The top US humanitarian aid official on Tuesday called for additional assistance to be able to reach those inside of Gaza as she announced that the United States will provide $53 million in additional humanitarian aid to the war-torn strip and the West Bank.
Much of this aid will support food assistance, US Agency for International Development (USAID) Administrator Samantha Power said in an announcement Tuesday, as more than two million people in Gaza are at “imminent risk” of famine.
“That assistance has to reach people in need,” Power said in a taped message outside a World Food Programme (WFP) warehouse in Amman, Jordan.
“Right now, the bureaucratic bottlenecks and inspection delays have to get resolved. The number of access points into Gaza has to grow significantly,” she said.
“The aid workers who on the ground in Gaza are risking their lives to get food to people in desperate, desperate need, those aid workers have to be protected. They have to know they can do their jobs without being shot at and killed,” Power said.

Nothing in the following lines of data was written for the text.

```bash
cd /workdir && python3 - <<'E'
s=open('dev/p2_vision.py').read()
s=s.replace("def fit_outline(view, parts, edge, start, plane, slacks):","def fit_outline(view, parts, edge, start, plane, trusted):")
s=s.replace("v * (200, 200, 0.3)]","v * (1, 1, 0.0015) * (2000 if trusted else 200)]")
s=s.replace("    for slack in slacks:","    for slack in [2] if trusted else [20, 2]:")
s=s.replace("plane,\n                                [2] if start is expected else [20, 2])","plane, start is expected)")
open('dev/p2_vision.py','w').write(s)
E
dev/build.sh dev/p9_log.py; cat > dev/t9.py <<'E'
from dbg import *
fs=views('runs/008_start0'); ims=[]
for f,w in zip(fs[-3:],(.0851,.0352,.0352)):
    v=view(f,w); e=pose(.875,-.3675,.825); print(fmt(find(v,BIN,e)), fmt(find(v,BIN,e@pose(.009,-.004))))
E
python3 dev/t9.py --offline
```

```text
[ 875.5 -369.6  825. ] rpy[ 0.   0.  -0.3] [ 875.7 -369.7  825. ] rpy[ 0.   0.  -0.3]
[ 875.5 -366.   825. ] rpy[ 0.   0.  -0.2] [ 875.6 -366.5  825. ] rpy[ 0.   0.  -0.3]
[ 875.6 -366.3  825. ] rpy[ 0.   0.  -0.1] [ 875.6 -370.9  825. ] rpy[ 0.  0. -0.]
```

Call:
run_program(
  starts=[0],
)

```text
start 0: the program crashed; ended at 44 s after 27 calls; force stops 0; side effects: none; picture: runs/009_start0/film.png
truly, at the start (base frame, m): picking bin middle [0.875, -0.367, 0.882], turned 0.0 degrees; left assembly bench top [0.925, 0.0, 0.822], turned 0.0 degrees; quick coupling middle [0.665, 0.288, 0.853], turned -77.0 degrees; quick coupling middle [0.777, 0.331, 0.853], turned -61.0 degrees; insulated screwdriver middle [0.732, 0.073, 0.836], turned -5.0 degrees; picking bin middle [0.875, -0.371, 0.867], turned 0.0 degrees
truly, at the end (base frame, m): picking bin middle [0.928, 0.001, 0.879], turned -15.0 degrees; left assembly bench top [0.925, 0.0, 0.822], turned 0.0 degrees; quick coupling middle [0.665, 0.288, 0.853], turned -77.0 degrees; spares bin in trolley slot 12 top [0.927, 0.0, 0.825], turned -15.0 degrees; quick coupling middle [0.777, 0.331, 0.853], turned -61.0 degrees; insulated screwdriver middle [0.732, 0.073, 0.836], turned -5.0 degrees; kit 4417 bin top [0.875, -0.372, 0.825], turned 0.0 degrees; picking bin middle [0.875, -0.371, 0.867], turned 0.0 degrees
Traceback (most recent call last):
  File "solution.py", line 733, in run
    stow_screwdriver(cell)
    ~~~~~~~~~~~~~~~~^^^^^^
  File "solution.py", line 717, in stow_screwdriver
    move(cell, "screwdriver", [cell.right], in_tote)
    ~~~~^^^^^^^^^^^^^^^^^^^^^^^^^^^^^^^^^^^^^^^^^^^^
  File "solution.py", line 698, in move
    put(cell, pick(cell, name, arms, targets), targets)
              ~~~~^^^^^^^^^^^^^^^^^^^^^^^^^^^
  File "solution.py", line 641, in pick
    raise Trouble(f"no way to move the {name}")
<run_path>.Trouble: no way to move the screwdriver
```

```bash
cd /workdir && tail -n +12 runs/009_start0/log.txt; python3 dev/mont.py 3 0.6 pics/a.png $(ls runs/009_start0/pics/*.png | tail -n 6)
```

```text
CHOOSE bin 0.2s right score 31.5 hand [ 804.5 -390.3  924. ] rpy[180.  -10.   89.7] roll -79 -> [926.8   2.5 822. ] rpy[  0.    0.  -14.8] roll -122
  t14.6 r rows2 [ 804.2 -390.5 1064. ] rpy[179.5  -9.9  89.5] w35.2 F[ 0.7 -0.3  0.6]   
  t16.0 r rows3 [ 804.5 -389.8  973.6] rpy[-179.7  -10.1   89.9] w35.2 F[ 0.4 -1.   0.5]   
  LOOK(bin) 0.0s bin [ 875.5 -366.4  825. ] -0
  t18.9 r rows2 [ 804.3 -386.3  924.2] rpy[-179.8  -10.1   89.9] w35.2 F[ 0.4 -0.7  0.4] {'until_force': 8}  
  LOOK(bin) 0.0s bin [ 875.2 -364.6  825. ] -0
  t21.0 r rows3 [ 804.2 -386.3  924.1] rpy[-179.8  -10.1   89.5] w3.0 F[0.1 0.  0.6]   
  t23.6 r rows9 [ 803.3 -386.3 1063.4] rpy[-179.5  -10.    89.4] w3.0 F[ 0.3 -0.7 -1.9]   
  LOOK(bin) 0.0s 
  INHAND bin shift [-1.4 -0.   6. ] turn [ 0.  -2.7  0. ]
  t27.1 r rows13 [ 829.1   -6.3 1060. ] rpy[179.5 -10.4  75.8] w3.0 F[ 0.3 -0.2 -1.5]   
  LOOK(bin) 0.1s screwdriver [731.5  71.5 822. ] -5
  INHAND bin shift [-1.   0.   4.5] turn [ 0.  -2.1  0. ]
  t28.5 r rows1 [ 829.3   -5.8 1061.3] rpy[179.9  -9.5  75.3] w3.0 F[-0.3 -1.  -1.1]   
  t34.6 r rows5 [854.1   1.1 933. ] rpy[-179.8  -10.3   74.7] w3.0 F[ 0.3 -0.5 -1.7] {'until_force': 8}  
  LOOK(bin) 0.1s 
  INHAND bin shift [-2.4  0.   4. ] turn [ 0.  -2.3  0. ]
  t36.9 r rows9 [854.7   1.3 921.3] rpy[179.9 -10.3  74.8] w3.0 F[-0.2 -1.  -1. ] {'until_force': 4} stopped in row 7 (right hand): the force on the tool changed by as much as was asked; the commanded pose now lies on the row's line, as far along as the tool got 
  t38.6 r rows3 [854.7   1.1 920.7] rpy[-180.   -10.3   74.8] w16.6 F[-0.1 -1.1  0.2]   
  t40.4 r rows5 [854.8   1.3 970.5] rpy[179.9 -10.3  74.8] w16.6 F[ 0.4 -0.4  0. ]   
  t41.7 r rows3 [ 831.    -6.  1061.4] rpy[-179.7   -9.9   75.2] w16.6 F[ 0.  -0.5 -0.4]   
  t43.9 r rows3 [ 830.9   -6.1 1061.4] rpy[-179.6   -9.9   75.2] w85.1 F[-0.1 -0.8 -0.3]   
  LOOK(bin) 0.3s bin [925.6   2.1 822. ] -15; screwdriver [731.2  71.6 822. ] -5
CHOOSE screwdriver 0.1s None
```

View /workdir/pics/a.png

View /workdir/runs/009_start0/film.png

Power is slated to travel from Jordan to Israel and the West Bank as part of the effort to address the humanitarian crisis in Gaza that is veering into catastrophe.
US officials have repeatedly said the amount of aid entering Gaza is not nearly enough. Last week, only 85 trucks a day were able to enter through the Rafah crossing, Power said, down from 500 before the conflict began.
As CNN has reported, aid convoys have come under Israeli fire while trying to deliver critical assistance into Gaza. UN officials have accused Israel of targeting officers from the Hamas-run police force that travels with the UN aid convoys in an effort to protect them from looting. Because of the Israeli attacks on the officers, officials said the officers have stopped protecting the convoys.
“With the departure of police escorts, it has been virtually impossible for the UN or anyone else – Jordan, the UAE, any other implementer – to safely move assistance in Gaza because of criminal gangs,” US envoy for Middle East humanitarian issues David Satterfield said earlier this month.
“We are working with the Israeli government, with Israeli military, to see what solutions can be found here because everyone wants to see the assistance continue. No one wants to empower Hamas, but there’s a balance here,” he said.
“There is a way ahead, which we need to find, which allows for secure and safe delivery of assistance. We can get it into Gaza. We can move hundreds of truckloads of assistance a day over the border to warehouses. What we cannot do right now is see that assistance effectively moved to the people of Gaza in a secure and safe manner,” he said.